Copyright	(Copyright © 2007, American Society for Pharmacology and Experimental Therapeutics)
DOI	10.1124/jpet.107.119412
PMID	unavailable
Abstract	Transient receptor potential vanilloid 1 (TRPV1) is a calcium-selective ion channel expressed in human lung cells. We show that activation of the intracellular subpopulation of TRPV1 causes endoplasmic reticulum (ER) stress and cell death in human bronchial epithelial and alveolar cells. TRPV1 agonist (nonivamide) treatment caused calcium release from the ER and altered the transcription of growth arrest- and DNA damage-inducible transcript 3 (GADD153), GADD45 alpha, GRP78/BiP, ATF3, CCND1, and CCNG2) in a manner comparable with prototypical ER stress-inducing agents. The TRPV1 antagonist N-(4-tert-butylbenzyl)-N'-(1-[3-fluoro-4-(methylsulfonylamino)phenyl]e thyl)thiourea (LJO-328) inhibited mRNA responses and cytotoxicity.

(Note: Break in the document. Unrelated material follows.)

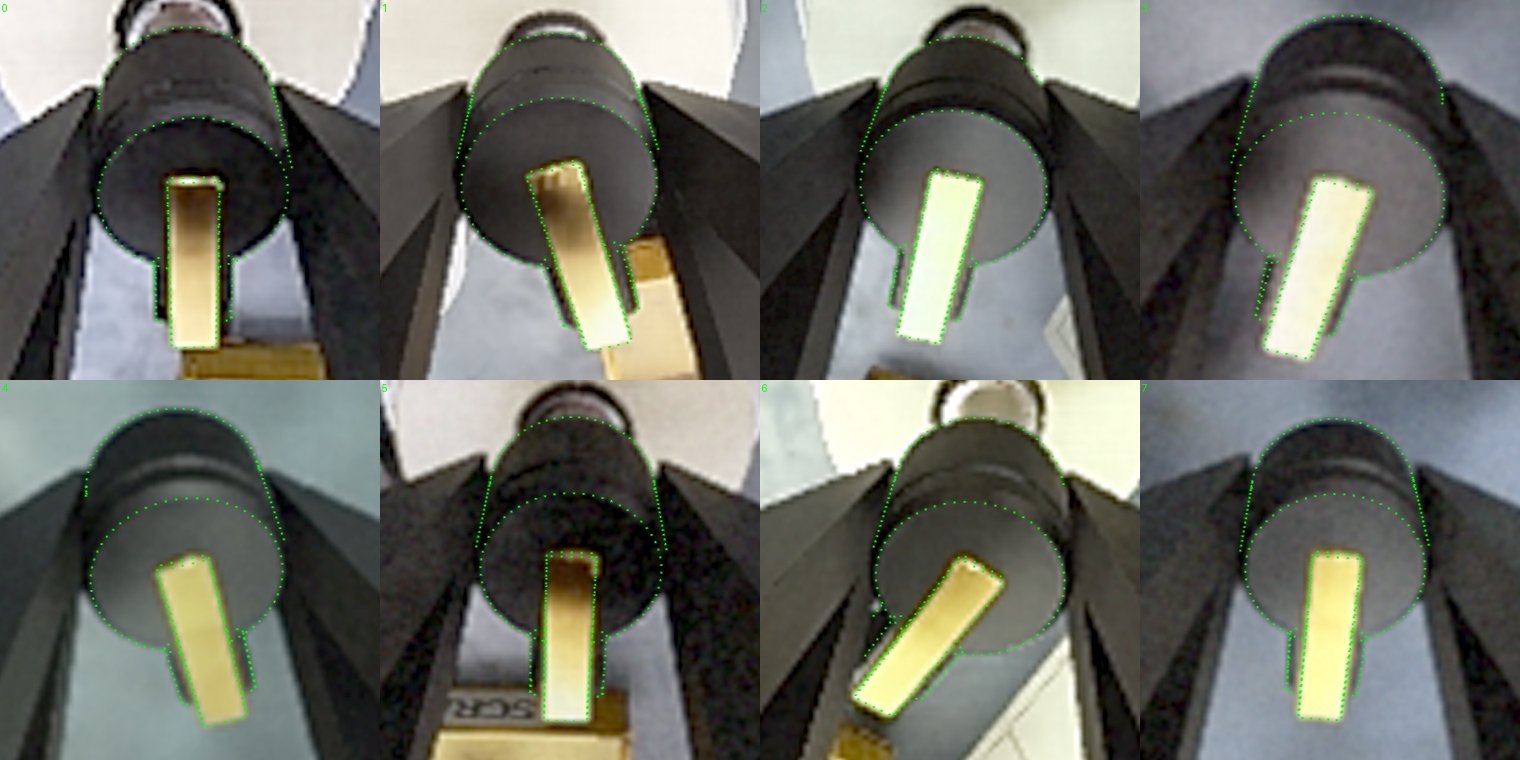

EGTA and ruthenium red inhibited cell surface TRPV1 activity, but they did not prevent ER stress gene responses or cytotoxicity. Cytotoxicity paralleled eukaryotic translation initiation factor 2, subunit 1 (EIF2 alpha) phosphorylation and the induction of GADD153 mRNA and protein. Transient overexpression of GADD153 caused cell death independent of agonist treatment, and cells selected for stable overexpression of a GADD153 dominant-negative mutant exhibited reduced sensitivity. Salubrinal, an inhibitor of ER stress-induced cytotoxicity via the EIF2 alpha K3/EIF2 alpha pathway, or stable overexpression of the EIF2 alpha-S52A dominant-negative mutant also inhibited cell death. Treatment of the TRPV1-null human embryonic kidney 293 cell line with TRPV1 agonists did not initiate ER stress responses. Likewise, n-benzylnonanamide, an inactive analog of nonivamide, failed to cause ER calcium release, an increase in GADD153 expression, and cytotoxicity. We conclude that activation of ER-bound TRPV1 and stimulation of GADD153 expression via the EIF2 alpha K3/EIF2 alpha pathway represents a common mechanism for cytotoxicity by cell-permeable TRPV1 agonists. These findings are significant within the context of lung inflammatory diseases where elevated concentrations of endogenous TRPV1 agonists are probably produced in sufficient quantities to cause TRPV1 activation and lung cell death.